Посол, очень умный, образованный, даже ученый человек, все время находился в состоянии нервного раздражения, иногда переходившего в бешенство. Нервы его совершенно издергались от вечных неприятностей с властями, от установленного за ним, почти не скрывавшегося наблюдения, от невозможности иметь хоть какие-либо отношения с образованными русскими людьми, — все они сторонились от иностранных дипломатов, как от чумы. Советское правительство, по-видимому, ставило целью отравить ему жизнь, — это выражалось даже в маловажных вещах, хотя бы в том, что посольства всё должны были покупать в Москве по тройной цене. На приемах же с ним были если не любезны, то учтивы, и он обязан был быть со всеми любезен, что было ему тяжело и противно при правдивости его характера (он не был профессиональным дипломатом). Послы других государств тоже, хотя и в меньшей мере, подвергались таким неприятностям, но переносили это много легче: у них все облегчалось усвоенным ими, по уже тридцатипятилетней традиции, общим насмешливым отношением к тому, что творилось в России. В своем дипломатическом кругу (а другого у них и не было) они и говорили о московских порядках так, как говорили бы о порядках у папуасов, с той разницей, что эти папуасы были очень могущественны и что с ними надо было считаться неизмеримо больше. Если что еще и удивляло, то разве лишь то, что всего тридцать пять лет тому назад порядки здесь были совершенно другие и мало отличались от западных (тогда как настоящие папуасы всегда были такие же или, быть может, были прежде еще хуже и забавнее). Иностранные дипломаты только и мечтали о скорейшем переводе их на службу в другие столицы. В их кругу считалось общепризнанным фактом, что после двухлетнего пребывания в России нервная система у людей расстраивается и их необходимо заменять другими; между собой они так и говорили: «У меня двухлетний срок кончается через три месяца», — точно речь шла о воинской повинности. Разумеется, все они старались исполнять свои обязанности возможно лучше, старались в мертвящей скуке Москвы проводить время наименее плохо, бывали в опере и в балете, — что ж, и у папуасов могут быть интересные зрелища, вроде своеобразного пения и танцев. Но в большинстве они не слишком близко принимали к сердцу русские дела: им-то в конце концов какое дело? Отслужат года два и будут переведены в более приятные столицы.

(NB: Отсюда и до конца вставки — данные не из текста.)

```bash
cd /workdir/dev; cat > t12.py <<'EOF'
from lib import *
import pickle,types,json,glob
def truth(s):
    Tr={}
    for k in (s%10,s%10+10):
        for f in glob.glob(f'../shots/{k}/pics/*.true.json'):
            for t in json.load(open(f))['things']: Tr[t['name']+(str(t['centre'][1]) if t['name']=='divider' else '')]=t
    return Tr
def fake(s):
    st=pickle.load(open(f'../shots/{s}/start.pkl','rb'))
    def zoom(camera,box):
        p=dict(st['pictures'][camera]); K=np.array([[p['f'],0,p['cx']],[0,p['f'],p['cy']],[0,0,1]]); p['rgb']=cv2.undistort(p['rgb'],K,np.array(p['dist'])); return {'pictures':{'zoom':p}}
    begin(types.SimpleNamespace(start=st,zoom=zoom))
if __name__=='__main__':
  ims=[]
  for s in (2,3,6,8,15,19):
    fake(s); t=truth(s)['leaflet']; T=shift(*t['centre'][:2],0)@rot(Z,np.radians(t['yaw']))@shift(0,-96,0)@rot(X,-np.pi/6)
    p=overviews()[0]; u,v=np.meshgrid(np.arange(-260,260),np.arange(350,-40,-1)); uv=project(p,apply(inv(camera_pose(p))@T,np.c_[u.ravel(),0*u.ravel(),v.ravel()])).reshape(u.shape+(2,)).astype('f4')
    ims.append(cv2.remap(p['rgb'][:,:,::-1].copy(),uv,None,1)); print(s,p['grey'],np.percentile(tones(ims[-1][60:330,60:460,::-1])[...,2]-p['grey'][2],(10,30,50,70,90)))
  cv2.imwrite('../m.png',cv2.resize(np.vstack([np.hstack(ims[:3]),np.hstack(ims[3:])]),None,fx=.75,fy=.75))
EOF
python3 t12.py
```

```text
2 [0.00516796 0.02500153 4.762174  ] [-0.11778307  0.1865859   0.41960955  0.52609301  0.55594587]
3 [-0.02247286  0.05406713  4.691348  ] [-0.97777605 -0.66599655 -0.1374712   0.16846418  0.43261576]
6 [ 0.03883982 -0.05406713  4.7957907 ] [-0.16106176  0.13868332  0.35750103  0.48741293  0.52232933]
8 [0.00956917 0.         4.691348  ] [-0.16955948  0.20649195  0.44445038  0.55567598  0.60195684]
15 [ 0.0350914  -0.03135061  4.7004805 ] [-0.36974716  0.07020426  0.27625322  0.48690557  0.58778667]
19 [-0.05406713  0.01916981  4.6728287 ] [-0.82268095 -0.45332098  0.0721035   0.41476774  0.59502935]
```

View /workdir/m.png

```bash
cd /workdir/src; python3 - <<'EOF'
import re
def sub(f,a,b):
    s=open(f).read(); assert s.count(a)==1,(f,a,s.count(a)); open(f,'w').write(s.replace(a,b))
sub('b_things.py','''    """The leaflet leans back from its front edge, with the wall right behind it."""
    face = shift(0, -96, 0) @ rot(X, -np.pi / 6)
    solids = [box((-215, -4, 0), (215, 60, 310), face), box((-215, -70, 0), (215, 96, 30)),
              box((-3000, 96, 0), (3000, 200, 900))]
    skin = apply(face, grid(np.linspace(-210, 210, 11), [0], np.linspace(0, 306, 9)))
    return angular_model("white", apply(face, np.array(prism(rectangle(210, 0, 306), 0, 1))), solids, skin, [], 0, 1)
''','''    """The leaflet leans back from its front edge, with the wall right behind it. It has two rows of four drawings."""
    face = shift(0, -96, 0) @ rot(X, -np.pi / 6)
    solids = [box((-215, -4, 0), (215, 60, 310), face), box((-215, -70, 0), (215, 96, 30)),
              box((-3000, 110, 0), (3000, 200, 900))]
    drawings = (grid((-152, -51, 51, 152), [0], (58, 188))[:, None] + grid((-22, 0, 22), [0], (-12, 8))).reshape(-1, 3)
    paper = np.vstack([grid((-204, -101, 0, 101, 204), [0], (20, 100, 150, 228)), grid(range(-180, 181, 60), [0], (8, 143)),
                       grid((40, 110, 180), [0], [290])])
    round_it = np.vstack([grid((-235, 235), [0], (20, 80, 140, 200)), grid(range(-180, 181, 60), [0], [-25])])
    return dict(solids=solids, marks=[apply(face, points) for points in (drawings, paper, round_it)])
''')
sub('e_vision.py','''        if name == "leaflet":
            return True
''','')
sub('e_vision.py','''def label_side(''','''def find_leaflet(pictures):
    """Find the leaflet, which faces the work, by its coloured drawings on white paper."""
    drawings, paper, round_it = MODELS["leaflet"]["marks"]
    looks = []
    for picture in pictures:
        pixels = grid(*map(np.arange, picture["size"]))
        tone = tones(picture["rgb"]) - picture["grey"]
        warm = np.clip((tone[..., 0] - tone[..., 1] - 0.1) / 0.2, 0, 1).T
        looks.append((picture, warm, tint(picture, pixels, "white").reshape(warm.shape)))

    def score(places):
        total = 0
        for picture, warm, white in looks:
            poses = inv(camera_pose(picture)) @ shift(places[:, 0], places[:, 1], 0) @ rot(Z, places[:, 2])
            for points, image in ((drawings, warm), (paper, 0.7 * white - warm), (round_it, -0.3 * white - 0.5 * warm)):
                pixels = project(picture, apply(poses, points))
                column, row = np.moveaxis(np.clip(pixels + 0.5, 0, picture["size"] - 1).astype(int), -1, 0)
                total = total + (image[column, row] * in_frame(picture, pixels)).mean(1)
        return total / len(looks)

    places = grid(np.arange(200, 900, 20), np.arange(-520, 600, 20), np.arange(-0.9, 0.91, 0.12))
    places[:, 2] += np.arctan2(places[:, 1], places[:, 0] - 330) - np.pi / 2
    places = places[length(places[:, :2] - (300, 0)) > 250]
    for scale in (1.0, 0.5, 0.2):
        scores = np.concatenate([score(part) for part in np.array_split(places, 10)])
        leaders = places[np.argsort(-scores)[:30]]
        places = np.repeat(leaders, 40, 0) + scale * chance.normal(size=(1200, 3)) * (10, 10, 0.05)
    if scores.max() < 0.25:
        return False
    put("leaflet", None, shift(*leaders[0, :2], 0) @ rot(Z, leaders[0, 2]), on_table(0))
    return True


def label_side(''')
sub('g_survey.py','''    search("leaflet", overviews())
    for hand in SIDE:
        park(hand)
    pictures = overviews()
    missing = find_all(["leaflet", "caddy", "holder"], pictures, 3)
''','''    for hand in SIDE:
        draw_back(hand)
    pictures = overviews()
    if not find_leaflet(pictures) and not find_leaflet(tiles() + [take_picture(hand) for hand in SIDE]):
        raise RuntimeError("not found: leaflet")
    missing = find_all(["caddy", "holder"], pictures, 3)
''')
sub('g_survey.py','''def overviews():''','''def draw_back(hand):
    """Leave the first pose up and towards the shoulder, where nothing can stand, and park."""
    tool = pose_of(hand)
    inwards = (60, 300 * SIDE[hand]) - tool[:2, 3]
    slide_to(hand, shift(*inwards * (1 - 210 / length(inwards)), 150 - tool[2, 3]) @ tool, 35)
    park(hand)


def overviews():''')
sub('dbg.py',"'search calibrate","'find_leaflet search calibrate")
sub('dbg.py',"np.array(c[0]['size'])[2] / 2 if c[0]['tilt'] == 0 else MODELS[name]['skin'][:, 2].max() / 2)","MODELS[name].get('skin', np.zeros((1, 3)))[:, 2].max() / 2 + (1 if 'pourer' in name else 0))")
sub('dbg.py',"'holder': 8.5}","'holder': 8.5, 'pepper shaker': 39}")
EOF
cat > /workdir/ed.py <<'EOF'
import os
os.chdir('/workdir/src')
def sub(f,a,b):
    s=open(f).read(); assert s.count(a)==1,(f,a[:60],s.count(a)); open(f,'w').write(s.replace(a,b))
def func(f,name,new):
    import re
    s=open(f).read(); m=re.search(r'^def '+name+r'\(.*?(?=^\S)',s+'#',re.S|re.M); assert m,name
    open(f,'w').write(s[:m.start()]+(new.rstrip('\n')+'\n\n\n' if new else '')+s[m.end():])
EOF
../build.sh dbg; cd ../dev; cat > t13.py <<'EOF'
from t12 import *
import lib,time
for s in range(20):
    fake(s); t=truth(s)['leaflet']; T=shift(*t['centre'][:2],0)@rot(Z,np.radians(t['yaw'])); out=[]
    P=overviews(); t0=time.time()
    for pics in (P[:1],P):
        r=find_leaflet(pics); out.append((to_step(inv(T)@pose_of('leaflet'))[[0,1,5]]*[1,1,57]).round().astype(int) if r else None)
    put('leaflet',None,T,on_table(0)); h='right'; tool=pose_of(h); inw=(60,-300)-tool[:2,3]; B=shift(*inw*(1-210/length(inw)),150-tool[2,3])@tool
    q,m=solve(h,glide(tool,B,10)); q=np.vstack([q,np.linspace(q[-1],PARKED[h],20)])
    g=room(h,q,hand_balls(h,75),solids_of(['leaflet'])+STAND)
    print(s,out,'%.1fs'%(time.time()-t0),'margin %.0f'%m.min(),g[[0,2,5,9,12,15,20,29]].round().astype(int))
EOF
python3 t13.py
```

Сам посол так к этому относиться не мог. Он испытывал почти физическое страданье от того, что видел, слышал или читал, еще больше от сознания собственного бессилия. Миссию посла он вообще расценивал очень высоко, — только поэтому и согласился принять ее. От искусства, от познаний, от «умения видеть» послов зависели и осведомленность их правительств, и в значительной, к сожалению все же недостаточной, мере их политика. Он был убежден, что переговоры между разными великими державами идут гораздо лучше и успешнее, когда ведутся через послов, а не на ярмарке Объединенных Наций, лучше и успешнее даже чем в тех случаях, когда съезжаются главы правительств. В громадном большинстве случаев министры знали о делах гораздо меньше, чем послы, а претензий имели гораздо больше. Кроме того, их поездки всегда вызывали шумную рекламу, всеобщее возбуждение, ненужную страстность, которых не было при переговорах, ведущихся через послов. Все же теперь он и не хотел бы, чтобы эти переговоры были всецело поручены ему. Считал положение в мире почти безнадежным. Оно могло только кончиться либо войной с надеждой на победу Запада, но без уверенности в ней, либо бесконечно долгим пребыванием у власти этого страшного правительства, которое уже развратило и испакостило свой собственный народ и ежегодно покупало и развращало миллионы других людей.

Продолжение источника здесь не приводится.